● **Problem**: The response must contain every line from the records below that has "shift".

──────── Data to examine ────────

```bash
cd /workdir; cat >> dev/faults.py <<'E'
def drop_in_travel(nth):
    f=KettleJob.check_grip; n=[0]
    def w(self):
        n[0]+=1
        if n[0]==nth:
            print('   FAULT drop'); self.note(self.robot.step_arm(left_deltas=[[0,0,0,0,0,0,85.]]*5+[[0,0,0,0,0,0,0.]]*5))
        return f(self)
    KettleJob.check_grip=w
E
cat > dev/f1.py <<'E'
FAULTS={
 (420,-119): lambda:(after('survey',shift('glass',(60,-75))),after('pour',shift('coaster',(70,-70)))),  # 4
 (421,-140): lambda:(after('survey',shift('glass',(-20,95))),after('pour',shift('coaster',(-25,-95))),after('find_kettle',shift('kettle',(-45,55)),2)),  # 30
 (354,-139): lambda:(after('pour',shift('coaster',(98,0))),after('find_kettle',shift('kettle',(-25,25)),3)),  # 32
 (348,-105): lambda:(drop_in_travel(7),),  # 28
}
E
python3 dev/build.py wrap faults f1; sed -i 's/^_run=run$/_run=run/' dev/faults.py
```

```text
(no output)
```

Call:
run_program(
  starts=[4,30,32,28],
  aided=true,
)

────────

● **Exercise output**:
 (420,-119): lambda:(after('survey',shift('glass',(60,-75))),after('pour',shift('coaster',(70,-70)))),  # 4
 (421,-140): lambda:(after('survey',shift('glass',(-20,95))),after('pour',shift('coaster',(-25,-95))),after('find_kettle',shift('kettle',(-45,55)),2)),  # 30
 (354,-139): lambda:(after('pour',shift('coaster',(98,0))),after('find_kettle',shift('kettle',(-25,25)),3)),  # 32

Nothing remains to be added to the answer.